Johann Heinrich Alsted

Johann Heinrich Alsted.

Johann Heinrich Alsted (March 1588 – November 9, 1638), "the true parent of all the Encyclopædias",[1] was a German Calvinist minister and academic, known for his varied interests: in Ramism and Lullism, pedagogy and encyclopedias, theology and millenarianism. His contemporaries noted that an anagram of Alstedius was sedulitas, meaning "hard work" in Latin.[2]

Life

Alsted was born in Mittenaar. He was educated at Herborn Academy in the state of Hesse, studying under Johannes Piscator. From 1606 he was at the University of Marburg, taught by Rudolf Goclenius, Gregorius Schönfeld and Raphaël Egli. The following year he went to Basel, where his teachers were Leonhardt Zubler for mathematics, Amandus Polanus von Polansdorf for theology, and Johann Buxtorf. From about 1608 he returned to the Herborn Academy to teach as professor of philosophy and theology.[3]
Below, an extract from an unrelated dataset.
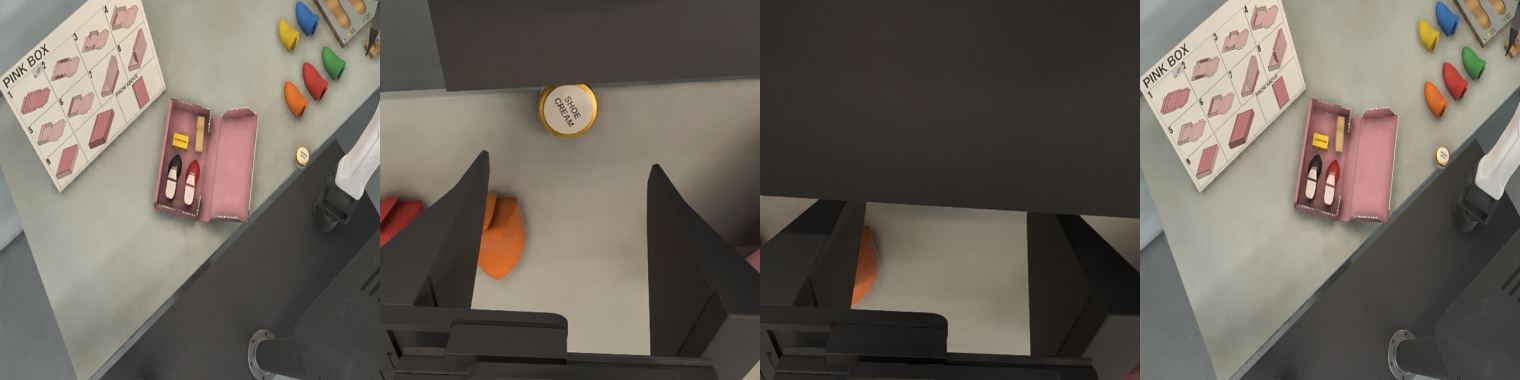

Alsted was later in exile from the Thirty Years' War in Transylvania, where he remained for the rest of his life. In 1629 he left war-torn Germany for Weißenburg (now Alba Iulia in Romania). He was to found a Calvinist Academy: the context was that the Transylvanian royal family had just returned from Unitarianism to Calvinism. Alsted and Johannes Bisterfeld were German professors brought in improve standards. Among the students there was János Apáczai Csere.[4] Alsted died in Alba Iulia.

Works

Encyclopedist

Alsted has been called 'one of the most important encyclopedists of all time'.[5] He was a prolific writer, and his Encyclopaedia (1630) long had a high reputation. It was preceded by shorter works, including the 1608 Encyclopaedia cursus philosophici. His major encyclopedia of 1630, the Encyclopaedia, Septem Tomis Distincta, was divided into 35 books, and had 48 synoptical tables as well as an index. Alsted described it as "a methodical systemization of all things which ought to be learned by men in this life. In short, it is the totality of knowledge."[6] In its time it was praised by Bernard Lamy and Cotton Mather, and it informed the work of Alsted's student John Amos Comenius. An unfinished encyclopedic project by Gottfried Wilhelm Liebniz began as a plan to expand and modernize it, and the famous diarist Samuel Pepys purchased a copy in 1660--thirty years after its initial publication.[7] Jacob Thomasius, though, criticised it for plagiarism for verbatim copying without acknowledgment.[8] Augustus De Morgan later called it "the true parent of all the Encyclopædias, or collections of treatises, or works in which that character predominates".[9]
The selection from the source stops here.